Strategic account planning with stakeholder mapping, whitespace analysis, and expansion opportunity identification. This skill turns reactive account management into a structured growth engine for your most important customers.

When to Use This Skill

Use this skill when the user:

  • Needs to build a strategic account plan for a key customer
  • Wants to map an organization's structure and identify decision-makers and influencers
  • Is looking for whitespace — expansion opportunities by department, use case, or geography
  • Is preparing for a QBR and needs value realization metrics and a success narrative
  • Wants to assess competitive threats within an existing account

What This Skill Does

Gather account context: company name, current products in use, contract value, key contacts, renewal date, usage data if available, and any known expansion conversations. Accept whatever the user provides and build from there.

Build the account plan in five sections:

1. Account Overview and Health Summarize the account's current state: what they bought, when, how much they are paying, and how they are using it. Assess account health based on available signals: usage trends, support ticket volume, executive engagement, and renewal risk indicators. Assign a health status (Healthy / At Risk / Critical) with specific evidence for the rating.

2. Organizational Map Map the stakeholders the user knows and identify gaps. For each contact, document:

  • Role and title
  • Relationship strength (Strong / Developing / No relationship)
  • Influence level (Decision-maker / Influencer / End-user / Blocker)
  • Key priorities based on their role
  • Last meaningful interaction date

Identify missing relationships. For an enterprise account, you should have contacts across at least three levels: executive sponsor, day-to-day champion, and end-users. If any level is missing, flag it as a gap with a specific action to address it.

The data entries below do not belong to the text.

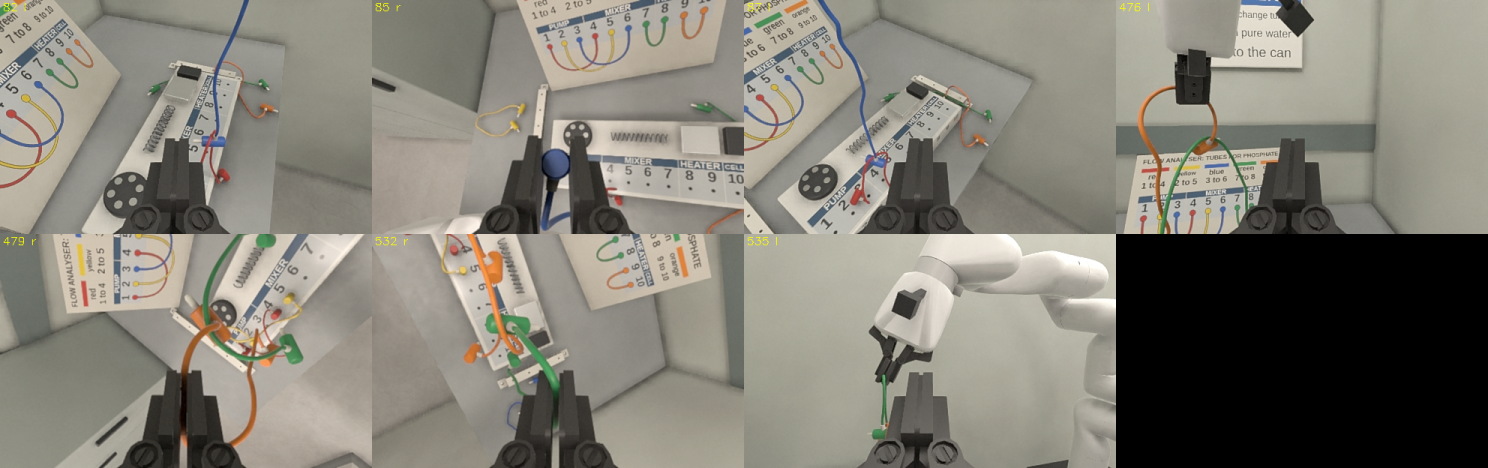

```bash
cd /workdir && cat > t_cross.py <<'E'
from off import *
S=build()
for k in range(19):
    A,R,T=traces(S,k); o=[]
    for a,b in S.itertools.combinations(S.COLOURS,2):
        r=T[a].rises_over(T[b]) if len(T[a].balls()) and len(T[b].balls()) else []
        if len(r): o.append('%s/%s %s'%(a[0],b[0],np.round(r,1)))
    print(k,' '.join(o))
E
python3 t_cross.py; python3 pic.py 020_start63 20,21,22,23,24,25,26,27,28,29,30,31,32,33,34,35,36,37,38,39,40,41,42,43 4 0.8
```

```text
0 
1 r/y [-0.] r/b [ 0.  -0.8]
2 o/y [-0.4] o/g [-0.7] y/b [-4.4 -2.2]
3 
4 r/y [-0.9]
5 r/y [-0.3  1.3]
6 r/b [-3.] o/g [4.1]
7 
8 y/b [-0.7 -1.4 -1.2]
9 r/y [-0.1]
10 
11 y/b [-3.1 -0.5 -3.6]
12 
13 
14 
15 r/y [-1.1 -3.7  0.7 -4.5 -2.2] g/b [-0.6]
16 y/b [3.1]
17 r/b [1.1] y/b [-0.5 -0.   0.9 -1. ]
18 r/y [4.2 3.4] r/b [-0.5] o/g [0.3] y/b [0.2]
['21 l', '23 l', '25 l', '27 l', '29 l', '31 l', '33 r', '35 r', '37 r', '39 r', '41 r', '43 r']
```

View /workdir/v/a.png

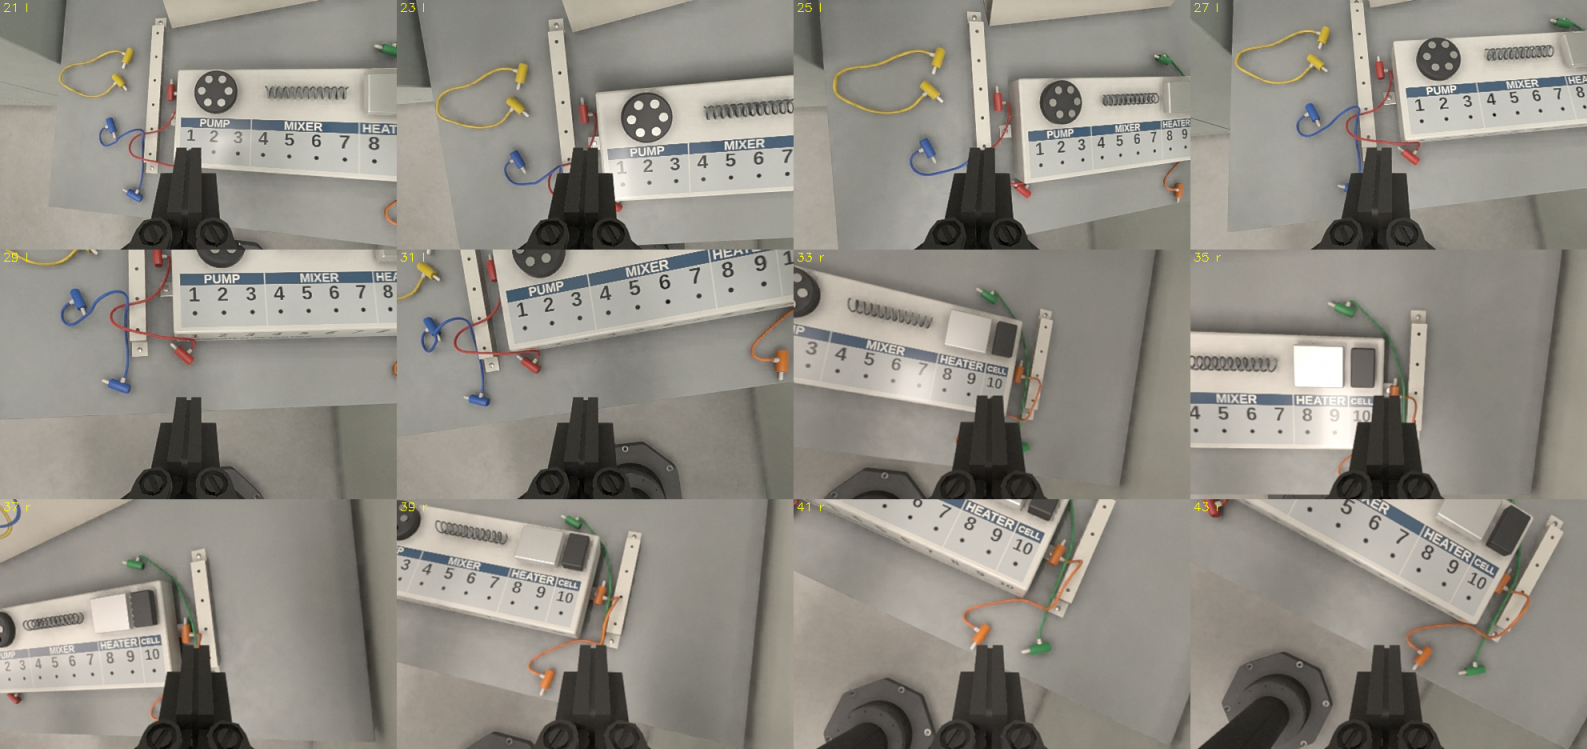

Anti-Pattern: "Single-Threaded Accounts" An account where you have one contact and all communication flows through them is a single-threaded account. This is the highest-risk pattern in account management. If that person leaves, gets promoted, or loses influence, your deal or renewal is in jeopardy. When you detect a single-threaded account, flag it as a top priority and generate specific multi-threading actions: "Request an introduction to your champion's manager by framing it as an executive alignment meeting to ensure strategic fit."

3. Whitespace Analysis Identify expansion opportunities by examining:

  • Departments or teams not yet using the product
  • Use cases the product supports that the customer has not adopted
  • Geographic regions or offices where the product could expand
  • Adjacent products in your portfolio that align with their needs

For each opportunity, estimate the potential value and recommend an approach. Prioritize by a combination of revenue potential and ease of execution. Low-hanging fruit first: upselling additional seats to a department that already sees value is easier than selling a new use case to a skeptical team.

4. Competitive Threat Assessment Identify competitors who may be trying to enter the account. Look for signals: the prospect's team evaluating new tools, contract renewal timing that creates a decision window, new executives who bring vendor preferences from previous companies. For each threat, recommend a defensive action.

Anti-Pattern: "The Reactive QBR" A QBR where you ask the customer "How are things going?" and they drive the agenda is a missed opportunity. A strategic QBR demonstrates value delivered, aligns on future goals, introduces expansion opportunities, and strengthens executive relationships. When preparing QBR materials, build the narrative around quantified outcomes: "Since implementation, your team has reduced ramp time by 34%, saving an estimated $180K annually." Lead with results, then connect those results to expansion possibilities.

5. Action Plan Generate a prioritized list of actions with owners and deadlines:

  • Relationship-building activities (executive meetings, site visits)
  • Expansion conversations to initiate
  • Competitive defense measures
  • Health improvement actions for at-risk signals
  • QBR or review preparation tasks

Each action must be specific. "Strengthen executive relationship" is not an action. "Schedule a lunch meeting with VP of Sales to share industry benchmarks and discuss their 2027 growth targets" is an action.

Example Prompts

  • "Build a strategic account plan for my largest customer who currently uses only one product"
  • "Map the org structure at Snowflake and identify who I need relationships with"
  • "Find whitespace opportunities in my top 10 accounts based on their industry and size"
  • "Generate a QBR deck outline with value realization metrics for my customer review next week"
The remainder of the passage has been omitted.